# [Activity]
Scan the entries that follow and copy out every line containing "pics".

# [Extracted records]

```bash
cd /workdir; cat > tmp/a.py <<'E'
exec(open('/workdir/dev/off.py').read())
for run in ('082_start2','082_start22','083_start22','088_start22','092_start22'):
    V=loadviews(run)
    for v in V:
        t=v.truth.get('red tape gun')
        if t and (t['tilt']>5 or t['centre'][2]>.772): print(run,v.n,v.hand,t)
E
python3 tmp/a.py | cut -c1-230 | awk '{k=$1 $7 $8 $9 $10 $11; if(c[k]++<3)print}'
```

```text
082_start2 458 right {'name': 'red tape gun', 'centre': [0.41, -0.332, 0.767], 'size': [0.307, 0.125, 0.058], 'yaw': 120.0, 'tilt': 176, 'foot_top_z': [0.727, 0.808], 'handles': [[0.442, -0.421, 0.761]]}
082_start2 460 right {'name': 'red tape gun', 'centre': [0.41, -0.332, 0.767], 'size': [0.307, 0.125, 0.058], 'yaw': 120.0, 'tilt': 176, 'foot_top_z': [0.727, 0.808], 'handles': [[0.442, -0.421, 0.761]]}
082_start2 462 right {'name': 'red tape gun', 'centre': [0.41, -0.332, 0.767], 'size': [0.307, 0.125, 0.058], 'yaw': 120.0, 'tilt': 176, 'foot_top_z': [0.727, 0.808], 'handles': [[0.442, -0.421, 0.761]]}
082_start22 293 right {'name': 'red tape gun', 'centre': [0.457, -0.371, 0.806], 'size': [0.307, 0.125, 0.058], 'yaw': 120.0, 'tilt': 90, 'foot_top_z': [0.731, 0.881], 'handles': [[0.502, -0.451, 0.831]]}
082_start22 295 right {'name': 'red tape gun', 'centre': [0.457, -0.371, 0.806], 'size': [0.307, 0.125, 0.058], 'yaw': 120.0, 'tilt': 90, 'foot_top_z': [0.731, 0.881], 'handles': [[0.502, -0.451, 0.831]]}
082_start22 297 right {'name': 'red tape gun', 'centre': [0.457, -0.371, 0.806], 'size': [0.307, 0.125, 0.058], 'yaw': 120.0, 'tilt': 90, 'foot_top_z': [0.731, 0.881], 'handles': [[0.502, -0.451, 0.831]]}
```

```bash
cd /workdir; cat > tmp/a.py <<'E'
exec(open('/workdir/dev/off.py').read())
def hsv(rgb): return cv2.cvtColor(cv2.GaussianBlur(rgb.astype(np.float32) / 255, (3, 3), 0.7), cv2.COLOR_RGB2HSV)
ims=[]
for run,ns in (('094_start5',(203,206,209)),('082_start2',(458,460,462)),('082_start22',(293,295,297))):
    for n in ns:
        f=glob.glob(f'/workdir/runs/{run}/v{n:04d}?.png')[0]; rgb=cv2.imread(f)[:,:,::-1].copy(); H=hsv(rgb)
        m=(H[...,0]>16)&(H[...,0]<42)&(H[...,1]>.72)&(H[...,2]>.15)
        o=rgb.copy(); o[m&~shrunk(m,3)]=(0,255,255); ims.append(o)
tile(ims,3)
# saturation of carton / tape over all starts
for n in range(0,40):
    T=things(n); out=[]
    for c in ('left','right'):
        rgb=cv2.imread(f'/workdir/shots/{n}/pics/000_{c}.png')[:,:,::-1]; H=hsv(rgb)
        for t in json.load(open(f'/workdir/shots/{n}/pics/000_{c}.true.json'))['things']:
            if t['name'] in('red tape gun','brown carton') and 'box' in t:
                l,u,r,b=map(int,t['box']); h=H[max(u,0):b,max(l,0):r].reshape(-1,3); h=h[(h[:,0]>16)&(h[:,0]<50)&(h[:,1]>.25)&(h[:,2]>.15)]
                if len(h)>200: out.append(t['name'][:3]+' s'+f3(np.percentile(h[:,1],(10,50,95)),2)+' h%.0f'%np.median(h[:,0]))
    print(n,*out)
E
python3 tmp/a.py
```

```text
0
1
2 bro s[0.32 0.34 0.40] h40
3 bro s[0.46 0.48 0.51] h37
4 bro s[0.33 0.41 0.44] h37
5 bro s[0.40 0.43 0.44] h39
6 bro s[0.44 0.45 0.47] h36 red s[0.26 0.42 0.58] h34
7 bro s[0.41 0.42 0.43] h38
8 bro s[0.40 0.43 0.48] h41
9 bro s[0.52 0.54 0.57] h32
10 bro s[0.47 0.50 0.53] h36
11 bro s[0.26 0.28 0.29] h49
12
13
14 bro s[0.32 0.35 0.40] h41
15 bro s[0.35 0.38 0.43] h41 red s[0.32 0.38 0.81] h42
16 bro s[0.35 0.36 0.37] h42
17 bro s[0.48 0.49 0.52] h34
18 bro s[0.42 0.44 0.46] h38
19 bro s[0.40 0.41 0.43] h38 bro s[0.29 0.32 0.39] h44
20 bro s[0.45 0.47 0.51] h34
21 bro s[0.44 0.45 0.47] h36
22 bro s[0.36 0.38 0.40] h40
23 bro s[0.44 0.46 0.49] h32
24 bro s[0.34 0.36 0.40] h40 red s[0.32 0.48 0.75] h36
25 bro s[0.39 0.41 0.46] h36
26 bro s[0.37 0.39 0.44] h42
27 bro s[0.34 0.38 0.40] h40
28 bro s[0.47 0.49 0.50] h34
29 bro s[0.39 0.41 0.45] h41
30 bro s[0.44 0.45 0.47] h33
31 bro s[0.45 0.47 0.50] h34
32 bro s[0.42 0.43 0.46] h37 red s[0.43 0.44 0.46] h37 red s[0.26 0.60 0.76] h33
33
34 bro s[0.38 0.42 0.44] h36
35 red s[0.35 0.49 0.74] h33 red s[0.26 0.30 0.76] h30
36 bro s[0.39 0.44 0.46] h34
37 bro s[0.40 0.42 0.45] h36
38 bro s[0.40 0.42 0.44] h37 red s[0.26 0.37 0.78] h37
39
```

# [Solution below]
        rgb=cv2.imread(f'/workdir/shots/{n}/pics/000_{c}.png')[:,:,::-1]; H=hsv(rgb)
        for t in json.load(open(f'/workdir/shots/{n}/pics/000_{c}.true.json'))['things']:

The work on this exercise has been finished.